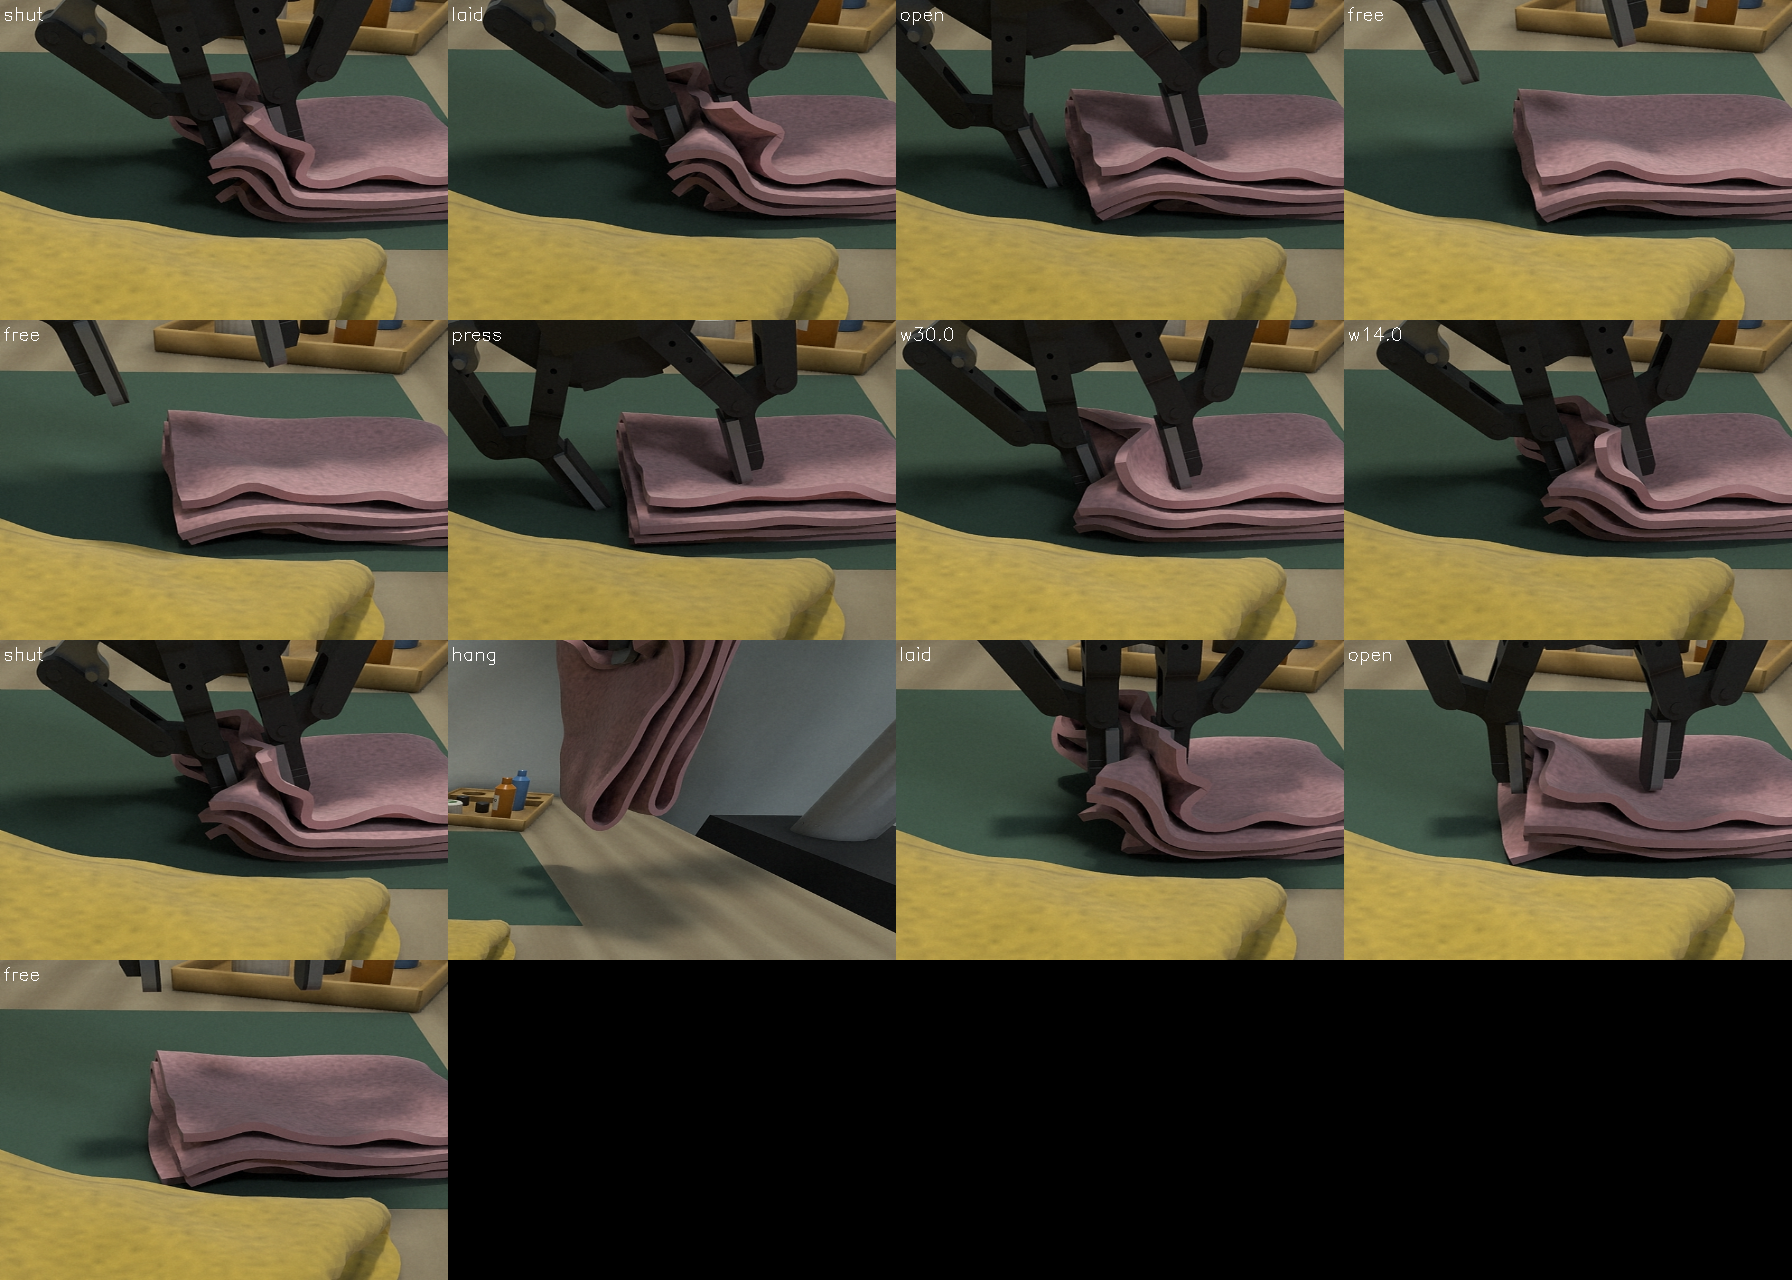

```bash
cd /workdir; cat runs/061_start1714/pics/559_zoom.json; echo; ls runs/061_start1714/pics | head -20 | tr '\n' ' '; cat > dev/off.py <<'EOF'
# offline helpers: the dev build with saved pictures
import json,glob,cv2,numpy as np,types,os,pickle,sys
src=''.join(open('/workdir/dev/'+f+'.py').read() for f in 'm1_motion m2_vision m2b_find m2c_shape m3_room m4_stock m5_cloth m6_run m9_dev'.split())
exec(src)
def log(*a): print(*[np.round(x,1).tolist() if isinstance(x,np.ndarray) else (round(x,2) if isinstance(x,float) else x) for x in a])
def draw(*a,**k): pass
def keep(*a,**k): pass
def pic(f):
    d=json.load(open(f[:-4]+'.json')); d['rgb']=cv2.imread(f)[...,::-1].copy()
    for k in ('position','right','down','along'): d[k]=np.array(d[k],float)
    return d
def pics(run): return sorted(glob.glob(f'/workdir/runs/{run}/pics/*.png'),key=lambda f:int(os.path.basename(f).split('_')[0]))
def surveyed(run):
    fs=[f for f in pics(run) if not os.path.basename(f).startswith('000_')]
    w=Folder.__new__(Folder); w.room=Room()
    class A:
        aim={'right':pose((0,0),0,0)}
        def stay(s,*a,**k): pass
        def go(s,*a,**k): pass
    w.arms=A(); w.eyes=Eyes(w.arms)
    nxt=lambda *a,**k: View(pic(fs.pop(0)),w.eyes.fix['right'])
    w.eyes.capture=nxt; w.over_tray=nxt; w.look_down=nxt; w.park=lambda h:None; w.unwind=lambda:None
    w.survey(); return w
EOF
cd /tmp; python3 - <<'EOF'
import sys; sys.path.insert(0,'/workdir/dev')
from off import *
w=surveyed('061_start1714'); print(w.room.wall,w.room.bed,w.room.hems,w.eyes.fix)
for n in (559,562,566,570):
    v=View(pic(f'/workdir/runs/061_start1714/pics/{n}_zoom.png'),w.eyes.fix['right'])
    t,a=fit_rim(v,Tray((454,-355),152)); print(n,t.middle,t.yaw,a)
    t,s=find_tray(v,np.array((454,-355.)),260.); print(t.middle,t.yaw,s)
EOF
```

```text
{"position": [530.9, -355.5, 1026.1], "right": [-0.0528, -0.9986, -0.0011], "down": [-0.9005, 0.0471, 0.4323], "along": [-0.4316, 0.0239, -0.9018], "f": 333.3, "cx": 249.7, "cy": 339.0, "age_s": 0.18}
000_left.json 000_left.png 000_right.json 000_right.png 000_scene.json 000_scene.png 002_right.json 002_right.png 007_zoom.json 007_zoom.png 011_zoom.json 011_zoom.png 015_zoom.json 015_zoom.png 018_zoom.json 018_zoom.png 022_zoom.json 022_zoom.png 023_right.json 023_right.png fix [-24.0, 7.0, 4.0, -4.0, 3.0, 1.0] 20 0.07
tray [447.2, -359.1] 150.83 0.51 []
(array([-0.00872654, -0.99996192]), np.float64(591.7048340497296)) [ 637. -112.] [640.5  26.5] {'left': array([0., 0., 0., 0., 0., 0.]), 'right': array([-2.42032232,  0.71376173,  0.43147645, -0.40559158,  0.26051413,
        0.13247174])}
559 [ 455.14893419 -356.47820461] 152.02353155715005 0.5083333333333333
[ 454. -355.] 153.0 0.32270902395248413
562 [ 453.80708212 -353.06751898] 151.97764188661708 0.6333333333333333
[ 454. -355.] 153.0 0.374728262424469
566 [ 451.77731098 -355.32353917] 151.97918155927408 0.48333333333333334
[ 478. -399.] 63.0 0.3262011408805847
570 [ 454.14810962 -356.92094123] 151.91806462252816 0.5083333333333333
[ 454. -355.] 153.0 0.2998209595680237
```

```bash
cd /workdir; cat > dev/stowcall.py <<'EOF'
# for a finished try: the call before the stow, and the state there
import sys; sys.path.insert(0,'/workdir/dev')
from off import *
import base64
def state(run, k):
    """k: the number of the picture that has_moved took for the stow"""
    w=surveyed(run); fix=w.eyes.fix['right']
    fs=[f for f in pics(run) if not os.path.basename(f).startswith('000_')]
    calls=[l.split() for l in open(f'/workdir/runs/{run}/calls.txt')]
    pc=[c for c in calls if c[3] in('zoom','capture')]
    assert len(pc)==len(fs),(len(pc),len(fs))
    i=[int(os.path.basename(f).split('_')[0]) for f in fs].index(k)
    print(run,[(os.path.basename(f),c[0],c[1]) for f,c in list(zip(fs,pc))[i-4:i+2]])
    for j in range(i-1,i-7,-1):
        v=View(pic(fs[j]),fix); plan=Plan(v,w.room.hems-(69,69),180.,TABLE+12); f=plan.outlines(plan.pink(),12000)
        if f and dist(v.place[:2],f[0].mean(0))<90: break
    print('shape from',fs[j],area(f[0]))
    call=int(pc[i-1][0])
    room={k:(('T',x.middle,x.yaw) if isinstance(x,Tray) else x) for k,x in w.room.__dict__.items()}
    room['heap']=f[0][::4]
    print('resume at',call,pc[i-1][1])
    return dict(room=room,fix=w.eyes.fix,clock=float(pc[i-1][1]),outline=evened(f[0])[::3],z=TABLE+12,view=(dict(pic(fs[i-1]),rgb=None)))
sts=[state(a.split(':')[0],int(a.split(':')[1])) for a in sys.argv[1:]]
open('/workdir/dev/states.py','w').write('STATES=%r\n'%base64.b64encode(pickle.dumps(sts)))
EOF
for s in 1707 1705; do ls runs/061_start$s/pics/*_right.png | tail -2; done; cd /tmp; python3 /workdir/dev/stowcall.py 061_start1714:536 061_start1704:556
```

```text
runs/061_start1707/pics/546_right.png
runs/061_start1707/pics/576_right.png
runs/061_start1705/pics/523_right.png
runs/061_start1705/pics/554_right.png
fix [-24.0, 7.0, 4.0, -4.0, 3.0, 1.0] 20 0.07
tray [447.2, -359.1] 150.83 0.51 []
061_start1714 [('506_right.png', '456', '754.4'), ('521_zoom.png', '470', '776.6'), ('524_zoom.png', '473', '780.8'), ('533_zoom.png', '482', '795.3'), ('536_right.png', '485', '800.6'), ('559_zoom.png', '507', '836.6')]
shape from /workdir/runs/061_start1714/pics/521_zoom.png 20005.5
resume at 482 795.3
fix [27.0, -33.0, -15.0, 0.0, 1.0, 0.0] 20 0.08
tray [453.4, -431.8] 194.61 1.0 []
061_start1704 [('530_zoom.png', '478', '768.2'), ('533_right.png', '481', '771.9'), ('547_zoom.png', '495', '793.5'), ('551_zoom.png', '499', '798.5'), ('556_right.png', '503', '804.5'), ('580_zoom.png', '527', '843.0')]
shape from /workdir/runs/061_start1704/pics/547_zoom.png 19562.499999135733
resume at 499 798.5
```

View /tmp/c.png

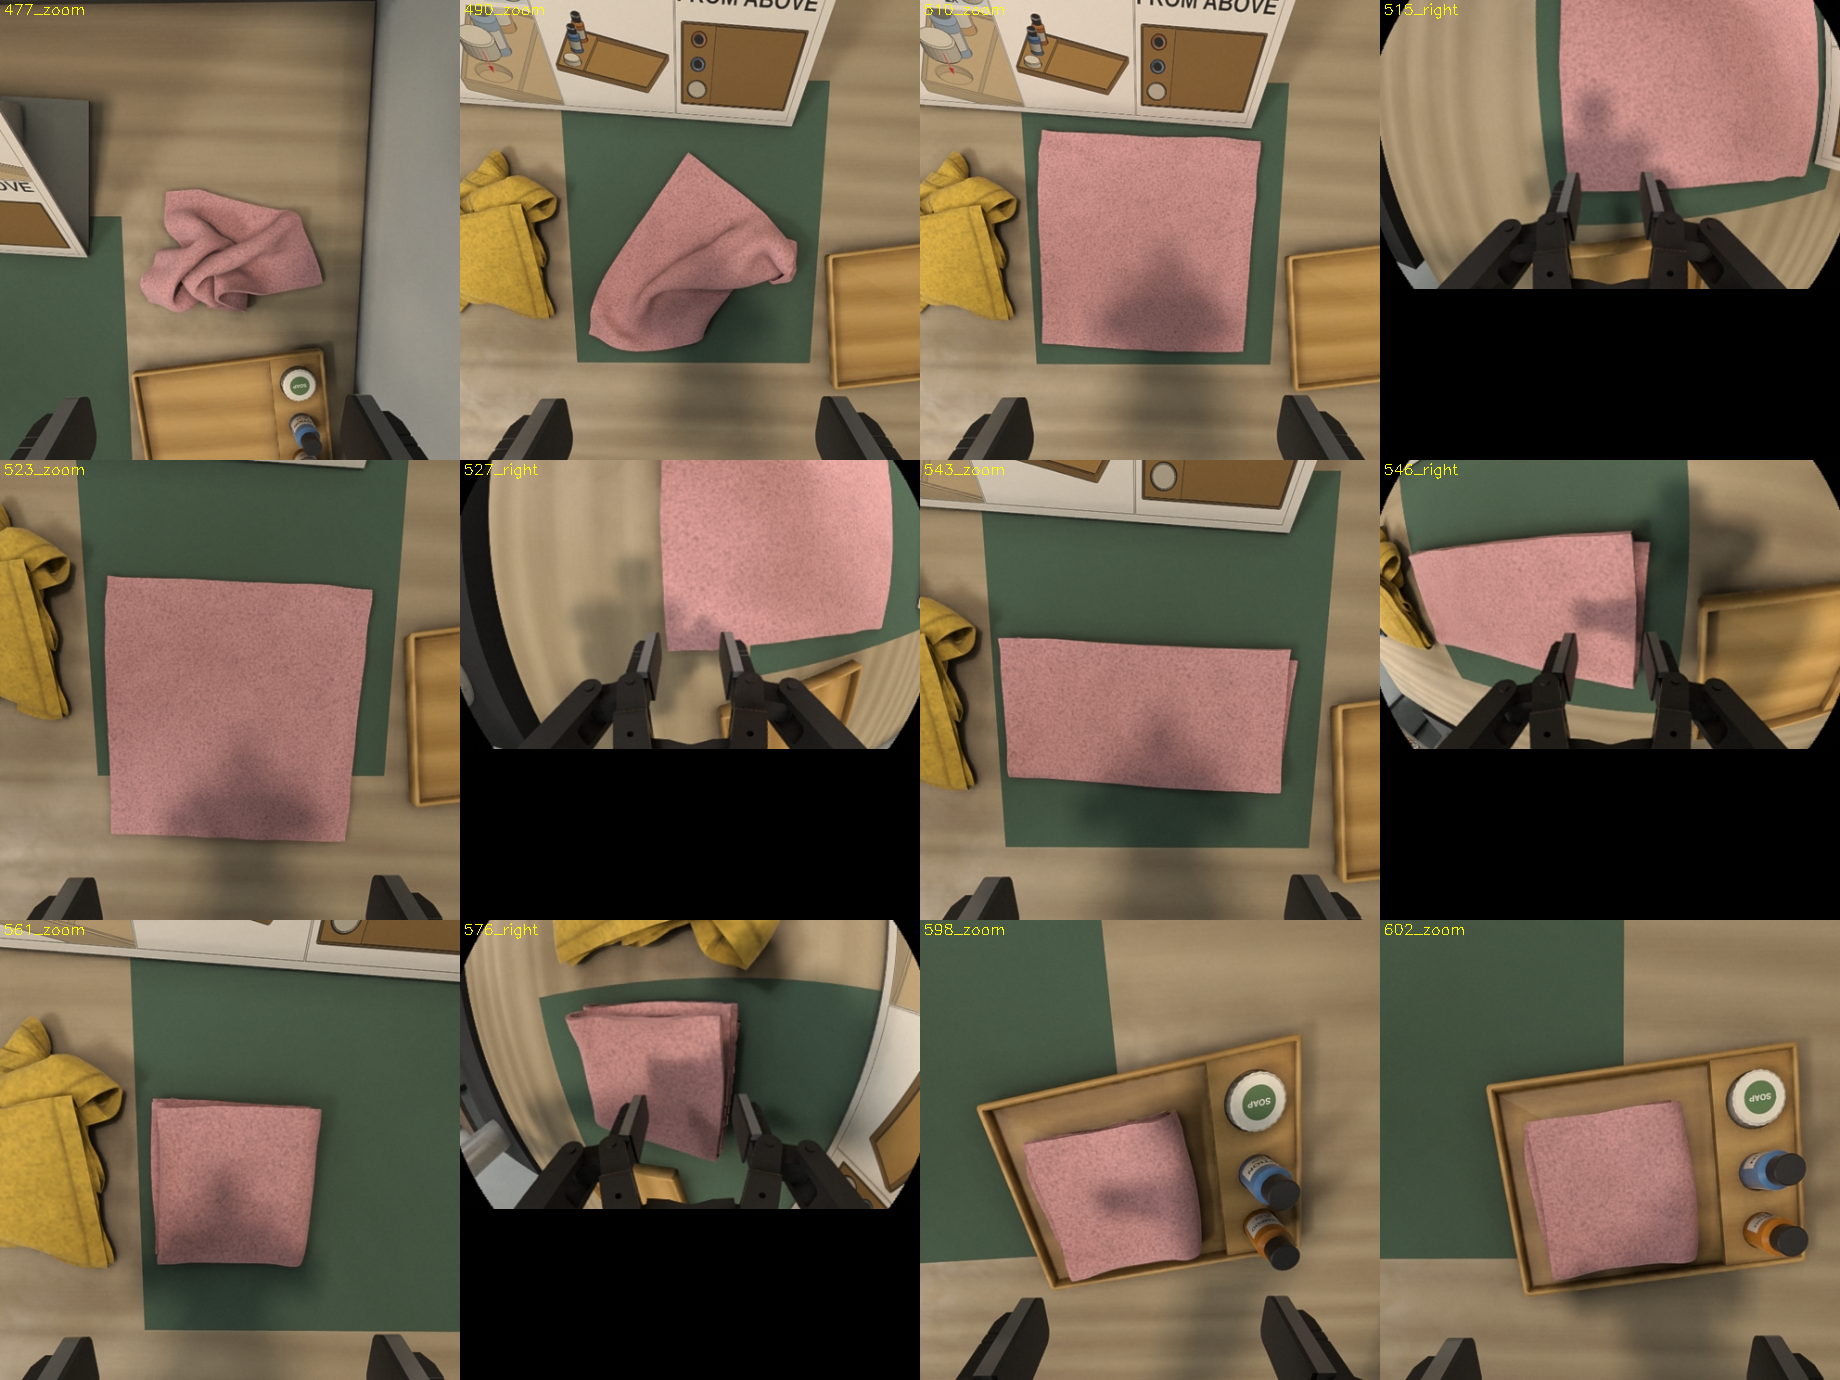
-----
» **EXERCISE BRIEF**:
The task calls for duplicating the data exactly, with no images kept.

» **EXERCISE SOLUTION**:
```bash
cd /workdir; cat runs/061_start1714/pics/559_zoom.json; echo; ls runs/061_start1714/pics | head -20 | tr '\n' ' '; cat > dev/off.py <<'EOF'
# offline helpers: the dev build with saved pictures
import json,glob,cv2,numpy as np,types,os,pickle,sys
src=''.join(open('/workdir/dev/'+f+'.py').read() for f in 'm1_motion m2_vision m2b_find m2c_shape m3_room m4_stock m5_cloth m6_run m9_dev'.split())
exec(src)
def log(*a): print(*[np.round(x,1).tolist() if isinstance(x,np.ndarray) else (round(x,2) if isinstance(x,float) else x) for x in a])
def draw(*a,**k): pass
def keep(*a,**k): pass
def pic(f):
    d=json.load(open(f[:-4]+'.json')); d['rgb']=cv2.imread(f)[...,::-1].copy()
    for k in ('position','right','down','along'): d[k]=np.array(d[k],float)
    return d
def pics(run): return sorted(glob.glob(f'/workdir/runs/{run}/pics/*.png'),key=lambda f:int(os.path.basename(f).split('_')[0]))
def surveyed(run):
    fs=[f for f in pics(run) if not os.path.basename(f).startswith('000_')]
    w=Folder.__new__(Folder); w.room=Room()
    class A:
        aim={'right':pose((0,0),0,0)}
        def stay(s,*a,**k): pass
        def go(s,*a,**k): pass
    w.arms=A(); w.eyes=Eyes(w.arms)
    nxt=lambda *a,**k: View(pic(fs.pop(0)),w.eyes.fix['right'])
    w.eyes.capture=nxt; w.over_tray=nxt; w.look_down=nxt; w.park=lambda h:None; w.unwind=lambda:None
    w.survey(); return w
EOF
cd /tmp; python3 - <<'EOF'
import sys; sys.path.insert(0,'/workdir/dev')
from off import *
w=surveyed('061_start1714'); print(w.room.wall,w.room.bed,w.room.hems,w.eyes.fix)
for n in (559,562,566,570):
    v=View(pic(f'/workdir/runs/061_start1714/pics/{n}_zoom.png'),w.eyes.fix['right'])
    t,a=fit_rim(v,Tray((454,-355),152)); print(n,t.middle,t.yaw,a)
    t,s=find_tray(v,np.array((454,-355.)),260.); print(t.middle,t.yaw,s)
EOF
```

```text
{"position": [530.9, -355.5, 1026.1], "right": [-0.0528, -0.9986, -0.0011], "down": [-0.9005, 0.0471, 0.4323], "along": [-0.4316, 0.0239, -0.9018], "f": 333.3, "cx": 249.7, "cy": 339.0, "age_s": 0.18}
000_left.json 000_left.png 000_right.json 000_right.png 000_scene.json 000_scene.png 002_right.json 002_right.png 007_zoom.json 007_zoom.png 011_zoom.json 011_zoom.png 015_zoom.json 015_zoom.png 018_zoom.json 018_zoom.png 022_zoom.json 022_zoom.png 023_right.json 023_right.png fix [-24.0, 7.0, 4.0, -4.0, 3.0, 1.0] 20 0.07
tray [447.2, -359.1] 150.83 0.51 []
(array([-0.00872654, -0.99996192]), np.float64(591.7048340497296)) [ 637. -112.] [640.5  26.5] {'left': array([0., 0., 0., 0., 0., 0.]), 'right': array([-2.42032232,  0.71376173,  0.43147645, -0.40559158,  0.26051413,
        0.13247174])}
559 [ 455.14893419 -356.47820461] 152.02353155715005 0.5083333333333333
[ 454. -355.] 153.0 0.32270902395248413
562 [ 453.80708212 -353.06751898] 151.97764188661708 0.6333333333333333
[ 454. -355.] 153.0 0.374728262424469
566 [ 451.77731098 -355.32353917] 151.97918155927408 0.48333333333333334
[ 478. -399.] 63.0 0.3262011408805847
570 [ 454.14810962 -356.92094123] 151.91806462252816 0.5083333333333333
[ 454. -355.] 153.0 0.2998209595680237
```

```bash
cd /workdir; cat > dev/stowcall.py <<'EOF'
# for a finished try: the call before the stow, and the state there
import sys; sys.path.insert(0,'/workdir/dev')
from off import *
import base64
def state(run, k):
    """k: the number of the picture that has_moved took for the stow"""
    w=surveyed(run); fix=w.eyes.fix['right']
    fs=[f for f in pics(run) if not os.path.basename(f).startswith('000_')]
    calls=[l.split() for l in open(f'/workdir/runs/{run}/calls.txt')]
    pc=[c for c in calls if c[3] in('zoom','capture')]
    assert len(pc)==len(fs),(len(pc),len(fs))
    i=[int(os.path.basename(f).split('_')[0]) for f in fs].index(k)
    print(run,[(os.path.basename(f),c[0],c[1]) for f,c in list(zip(fs,pc))[i-4:i+2]])
    for j in range(i-1,i-7,-1):
        v=View(pic(fs[j]),fix); plan=Plan(v,w.room.hems-(69,69),180.,TABLE+12); f=plan.outlines(plan.pink(),12000)
        if f and dist(v.place[:2],f[0].mean(0))<90: break
    print('shape from',fs[j],area(f[0]))
    call=int(pc[i-1][0])
    room={k:(('T',x.middle,x.yaw) if isinstance(x,Tray) else x) for k,x in w.room.__dict__.items()}
    room['heap']=f[0][::4]
    print('resume at',call,pc[i-1][1])
    return dict(room=room,fix=w.eyes.fix,clock=float(pc[i-1][1]),outline=evened(f[0])[::3],z=TABLE+12,view=(dict(pic(fs[i-1]),rgb=None)))
sts=[state(a.split(':')[0],int(a.split(':')[1])) for a in sys.argv[1:]]
open('/workdir/dev/states.py','w').write('STATES=%r\n'%base64.b64encode(pickle.dumps(sts)))
EOF
for s in 1707 1705; do ls runs/061_start$s/pics/*_right.png | tail -2; done; cd /tmp; python3 /workdir/dev/stowcall.py 061_start1714:536 061_start1704:556
```

```text
runs/061_start1707/pics/546_right.png
runs/061_start1707/pics/576_right.png
runs/061_start1705/pics/523_right.png
runs/061_start1705/pics/554_right.png
fix [-24.0, 7.0, 4.0, -4.0, 3.0, 1.0] 20 0.07
tray [447.2, -359.1] 150.83 0.51 []
061_start1714 [('506_right.png', '456', '754.4'), ('521_zoom.png', '470', '776.6'), ('524_zoom.png', '473', '780.8'), ('533_zoom.png', '482', '795.3'), ('536_right.png', '485', '800.6'), ('559_zoom.png', '507', '836.6')]
shape from /workdir/runs/061_start1714/pics/521_zoom.png 20005.5
resume at 482 795.3
fix [27.0, -33.0, -15.0, 0.0, 1.0, 0.0] 20 0.08
tray [453.4, -431.8] 194.61 1.0 []
061_start1704 [('530_zoom.png', '478', '768.2'), ('533_right.png', '481', '771.9'), ('547_zoom.png', '495', '793.5'), ('551_zoom.png', '499', '798.5'), ('556_right.png', '503', '804.5'), ('580_zoom.png', '527', '843.0')]
shape from /workdir/runs/061_start1704/pics/547_zoom.png 19562.499999135733
resume at 499 798.5
```

View /tmp/c.png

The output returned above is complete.